От Гамлета-мальчика, перед которым только что открылась бездна, и до Гамлета мужчины и воина, который все знает наперед,— в этом было внутреннее движение поколения, его беспощадное взросление.
Русский театр пережил времена дохристианского варварства. Но дух его не был полностью растоптан. Воздушные пути человеческой мысли непостижимым образом сохранялись и наследовались. На пепелище зарождалась новая жизнь. «Крутили» итальянские фильмы о похитителях велосипедов, звучали песни Александра Вертинского, вернувшегося из эмиграции. В эти же годы новое поколение обретает и собственный поэтический голос в стихах Евгения Евтушенко и Андрея Вознесенского, но полнее всего в сентиментальных, остроумных, за душу хватающих песенках под гитару, которые стал сочинять Булат Окуджава. Читали стихи у памятника Маяковскому и в Политехническом музее (знаковом с 20-х годов месте поэтических сборищ). Устроили Всемирный студенческий фестиваль, во время которого не только впервые услышали настоящий американский джаз, но и сами в упоении стали отплясывать рок-н-ролл на Ивановской площади в Кремле. Осенью 57-го запустили спутник, и толпы людей выходили на улицу или лезли на крыши домов, чтобы увидеть движущуюся точку в ночном небе и причаститься к какой-то иной судьбе. Эльдар Рязанов все в том же 1957-м создает «Карнавальную ночь», в которой Игорь Ильинский вылепил образ родимого советского Дурака в сталинском френче, пытавшегося посреди новогоднего веселья произнести идейную речь и осмеянного так, как осмеивают Мальволио в «Двенадцатой ночи».

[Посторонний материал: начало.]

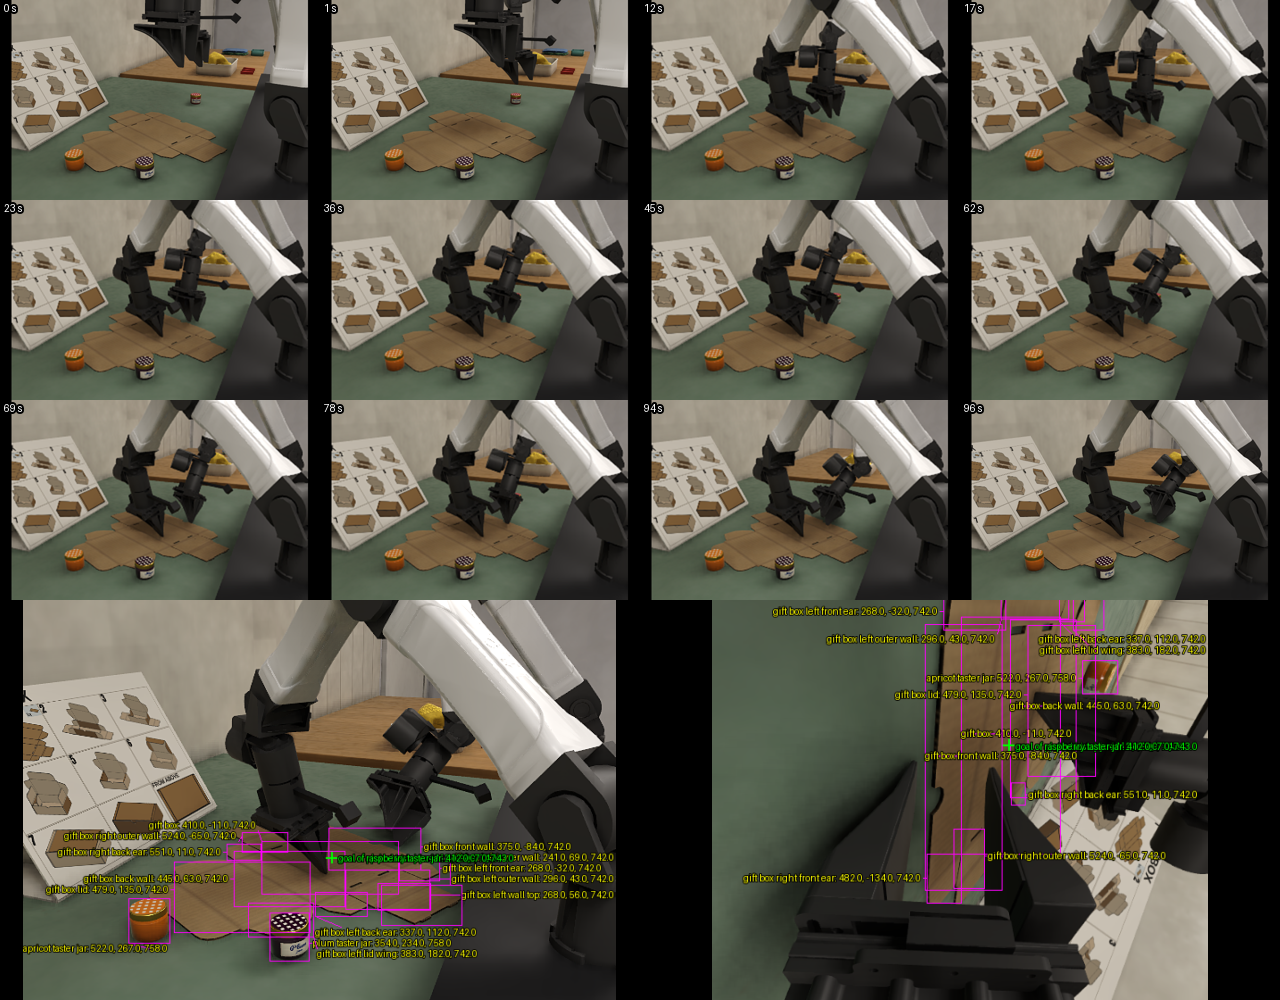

Начинался советский исторический карнавал. Миллионы заключенных возвращались домой из Магадана и казахских степей, сотни тысяч других ехали осваивать казахстанскую целину, утыканную колючей проволокой ГУЛАГа. Страна, которая сажала, встретилась со страной, которая сидела (как скажет та же Анна Ахматова). В феврале 1956 года на XX съезде партии Никита Хрущев делал закрытый доклад о преступлениях Сталина, а журнал «Театр» еще печатал передовицы о любимом вожде и его партии, которая все равно оставалась «умом, честью и совестью эпохи». Обновление шло под лозунгом «очищения Революции». Это был очередной миф, за который придется вскоре платить, и дорого платить, художникам.
Смерть «отца народов» стала долгожданным и, как всегда, совершенно неожиданным поворотом российской истории. В смертность вождя уже не верилось. Виктор Розов — ведущий автор послесталинского театра — через десятилетия скажет, что в мартовские дни 53-го года он готов был молиться на эту самую смерть, которая «по кремлевским коридорам прошла к нему без пропусков». Стальная рука режима чуть ослабла и отпустила хрипящее горло. Характер новой жизни, ее цвет и запах сконцентрировались в словечке «отгепель», пущенным в оборот с легкой руки писателя Ильи Эренбурга16.
Первыми прилетели, как всегда, конъюнктурщики. Срочно состряпали поделки, заполонившие в середине 50-х годов сцены театров. Строго дозированное разоблачение «культа личности» тут сочеталось с прославлением основ советской идеологии. Последняя не только не подвергалась сомнению, но утверждалась как вечная норма, которую никакой культ личности не мог поколебать. Глубинный же ход к современности был открыт через классику, через отношение к прошлой культуре. Лев Толстой и Федор Достоевский начали советское Возрождение.
В 1956 году на сцене Малого театра Борис Равенских поставил крестьянскую трагедию Льва Толстого «Власть тьмы». Равенских формировался как режиссер под крылом Мейерхольда, что мало кто вспоминал после гибели Мастера. Для выполнения своего замысла он выбрал на роль Акима Игоря Ильинского, тоже мейерхольдовца. Пьеса практически не игралась после революции, не столько из-за своей беспросветной мрачности, сколько из-за нравственной проповеди, того самого «толстовства», которое у нас принято было обличать как глубоко ошибочное учение. Зло и «власть тьмы», по Толстому, зарождаются в индивидуальной душе, и в ней же, в индивидуальной душе, и разрешаются. В драме Толстого крестьянский мир и быт являются чем-то абсолютно неподвижным и неизменным, а подвижной и текучей оказывается лишь душа человека. Толстой признавал в качестве первоосновы жизни только личные усилия совести, позволяющие человеку сохранить в себе образ божий. Вот к этому источнику и прильнул режиссер вместе с Игорем Ильинским.